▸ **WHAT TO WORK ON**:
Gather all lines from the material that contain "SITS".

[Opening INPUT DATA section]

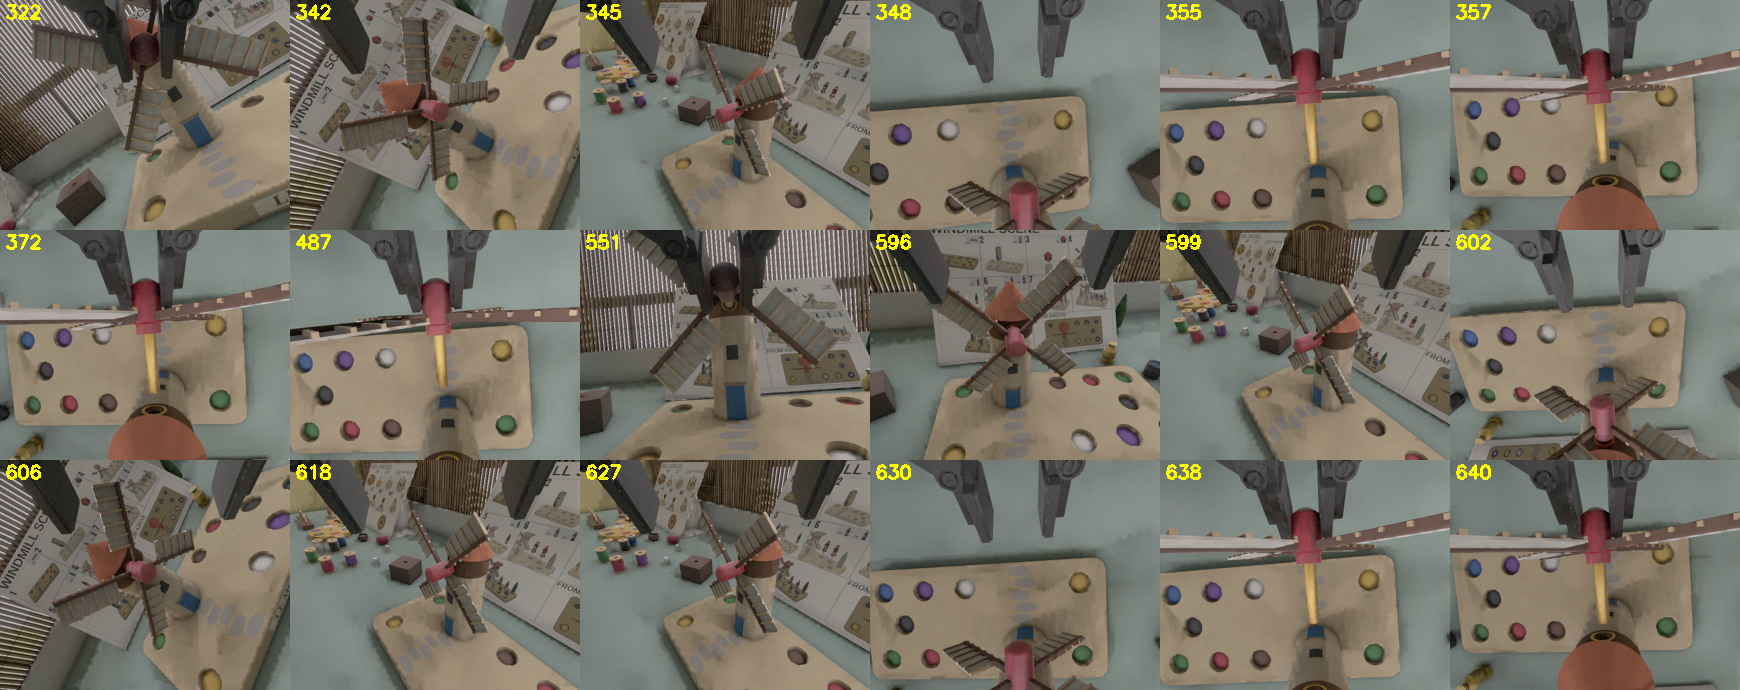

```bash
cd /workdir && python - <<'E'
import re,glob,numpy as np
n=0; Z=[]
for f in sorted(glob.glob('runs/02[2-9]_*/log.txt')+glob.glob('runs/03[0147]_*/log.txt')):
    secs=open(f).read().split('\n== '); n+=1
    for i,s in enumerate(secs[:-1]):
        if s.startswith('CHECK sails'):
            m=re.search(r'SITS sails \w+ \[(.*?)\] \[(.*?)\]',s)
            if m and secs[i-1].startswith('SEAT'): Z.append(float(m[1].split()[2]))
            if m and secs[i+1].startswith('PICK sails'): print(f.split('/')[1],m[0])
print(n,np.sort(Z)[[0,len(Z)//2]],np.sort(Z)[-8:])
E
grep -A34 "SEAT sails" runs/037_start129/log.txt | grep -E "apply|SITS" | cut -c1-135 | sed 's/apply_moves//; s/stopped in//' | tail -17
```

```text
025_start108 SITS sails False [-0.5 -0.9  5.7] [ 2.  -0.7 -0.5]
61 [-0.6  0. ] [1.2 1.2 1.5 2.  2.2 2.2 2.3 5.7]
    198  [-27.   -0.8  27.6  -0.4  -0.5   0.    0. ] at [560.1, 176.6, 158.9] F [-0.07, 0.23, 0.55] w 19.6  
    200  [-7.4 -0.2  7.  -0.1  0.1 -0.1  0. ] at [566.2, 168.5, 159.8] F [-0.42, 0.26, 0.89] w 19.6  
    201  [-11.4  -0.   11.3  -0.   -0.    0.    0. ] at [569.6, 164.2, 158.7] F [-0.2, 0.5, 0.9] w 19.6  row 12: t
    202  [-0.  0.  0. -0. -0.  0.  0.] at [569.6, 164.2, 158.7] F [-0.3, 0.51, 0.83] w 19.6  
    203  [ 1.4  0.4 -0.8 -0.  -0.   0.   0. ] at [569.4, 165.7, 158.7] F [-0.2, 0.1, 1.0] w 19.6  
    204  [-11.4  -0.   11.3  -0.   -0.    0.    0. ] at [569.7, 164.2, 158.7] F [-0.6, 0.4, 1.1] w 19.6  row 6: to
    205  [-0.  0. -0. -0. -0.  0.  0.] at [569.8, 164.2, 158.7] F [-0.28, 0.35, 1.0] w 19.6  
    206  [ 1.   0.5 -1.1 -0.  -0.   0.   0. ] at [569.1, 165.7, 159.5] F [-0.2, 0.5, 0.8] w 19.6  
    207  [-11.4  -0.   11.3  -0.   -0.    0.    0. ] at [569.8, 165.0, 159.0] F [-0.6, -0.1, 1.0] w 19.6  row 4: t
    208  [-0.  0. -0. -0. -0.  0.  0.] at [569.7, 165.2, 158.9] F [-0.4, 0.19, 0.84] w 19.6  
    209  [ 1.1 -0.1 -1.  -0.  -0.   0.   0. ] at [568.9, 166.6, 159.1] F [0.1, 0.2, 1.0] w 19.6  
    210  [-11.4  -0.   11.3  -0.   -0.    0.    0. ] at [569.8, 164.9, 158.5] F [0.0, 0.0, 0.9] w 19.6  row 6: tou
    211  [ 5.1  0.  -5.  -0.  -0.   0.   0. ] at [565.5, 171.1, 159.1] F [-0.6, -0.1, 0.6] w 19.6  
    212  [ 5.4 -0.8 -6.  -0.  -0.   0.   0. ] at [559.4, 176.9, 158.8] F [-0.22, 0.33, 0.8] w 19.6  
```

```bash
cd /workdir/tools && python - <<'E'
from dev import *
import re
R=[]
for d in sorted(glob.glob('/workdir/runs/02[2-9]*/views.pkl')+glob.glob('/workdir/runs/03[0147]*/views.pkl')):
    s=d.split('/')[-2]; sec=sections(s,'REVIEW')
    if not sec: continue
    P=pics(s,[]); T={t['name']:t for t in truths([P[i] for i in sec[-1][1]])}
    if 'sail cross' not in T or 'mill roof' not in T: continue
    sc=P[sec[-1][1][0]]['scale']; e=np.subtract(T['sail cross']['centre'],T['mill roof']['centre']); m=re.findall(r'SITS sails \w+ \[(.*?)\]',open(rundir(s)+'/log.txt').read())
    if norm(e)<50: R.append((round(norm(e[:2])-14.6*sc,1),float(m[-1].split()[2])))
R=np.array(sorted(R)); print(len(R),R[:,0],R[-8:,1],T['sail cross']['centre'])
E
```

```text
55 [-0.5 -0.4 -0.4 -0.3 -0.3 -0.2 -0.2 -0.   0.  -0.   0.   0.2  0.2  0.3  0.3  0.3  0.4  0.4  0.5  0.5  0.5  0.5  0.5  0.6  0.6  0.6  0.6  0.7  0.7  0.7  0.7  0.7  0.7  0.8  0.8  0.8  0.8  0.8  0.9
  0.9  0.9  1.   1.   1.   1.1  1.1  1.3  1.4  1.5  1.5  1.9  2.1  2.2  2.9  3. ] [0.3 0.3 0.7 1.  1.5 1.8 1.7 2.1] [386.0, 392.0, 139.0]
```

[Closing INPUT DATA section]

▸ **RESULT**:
            m=re.search(r'SITS sails \w+ \[(.*?)\] \[(.*?)\]',s)
grep -A34 "SEAT sails" runs/037_start129/log.txt | grep -E "apply|SITS" | cut -c1-135 | sed 's/apply_moves//; s/stopped in//' | tail -17
025_start108 SITS sails False [-0.5 -0.9  5.7] [ 2.  -0.7 -0.5]
    sc=P[sec[-1][1][0]]['scale']; e=np.subtract(T['sail cross']['centre'],T['mill roof']['centre']); m=re.findall(r'SITS sails \w+ \[(.*?)\]',open(rundir(s)+'/log.txt').read())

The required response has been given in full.